Reality Boy is a first person perspective book about Gerald, a teenager who was on two episodes of a nanny reality show when he was six. He rose to fame when he crapped on different things out of anger. Unfortunately, he has yet to live that fame down and has the nickname of The Crapper. His family life is a complete mess. Gerald is in special education classes even though he can definitely handle mainstream classes. He works at the local arena center at the concession stand where there’s a girl that he really, really is into. What Reality Boy is ultimately about is Gerald learning to be present, in the moment, and confront why his family life is so terrible.

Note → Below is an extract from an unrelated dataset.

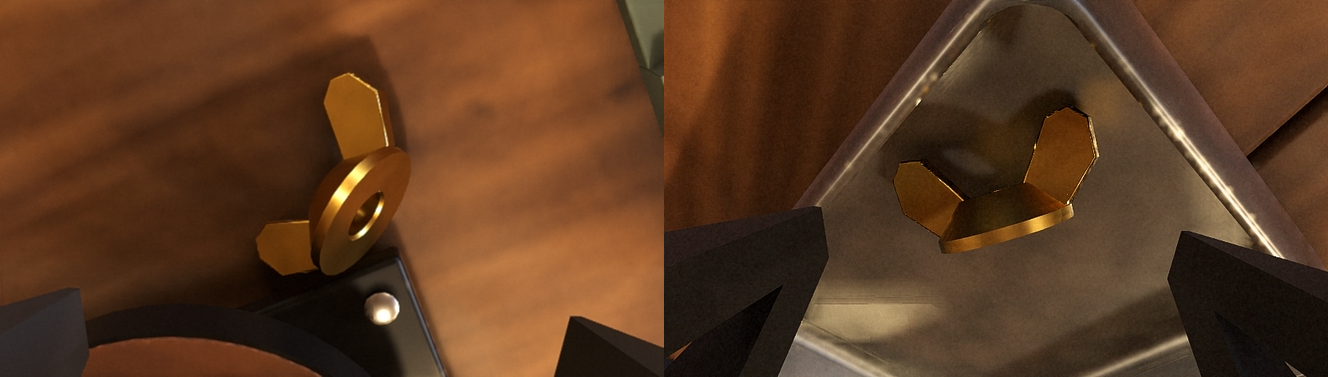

Gerald’s got some major anger and violence issues. I don’t find his issues excusable, yet when you place them in context they make sense. You see, his sister Tasha is completely awful and has tried to hurt him many, many times. Yet, his mother ignores it and refuses to acknowledge Tasha’s issues, blaming everything on Gerald instead. So, Gerald does this thing where he reverts to his imagination and daydreams that he’s in a place and time called Gersday where everything is peaceful and Tasha and his mother are not welcome. Unfortunately, though, Gerald spends way too much time in his head and finds it hard to be present and real in the moment.
So, there is a romance in this book and I wasn’t into that very much except for how it shows how two people can help heal each other. It shows how being vulnerable makes someone stronger in the end and how it’s okay to open yourself up to other people. I don’t think the romance detracts from the book, but I just wasn’t like OMG SHIP IT. No. Not at all. I think really, the best thing about Reality Boy is the exploration of Gerald’s anger issues and how he really learns to control himself and overcome a terrible hand in life. It’s like Gerald undergoes some empathy building and well, that character development really appealed to me.
I would say that if you haven’t read anything by AS King, this might not be the book to start with, however if you are a diehard fan and are patient enough to get past all the bits about Gerald’s bodily functions, pick up Reality Boy.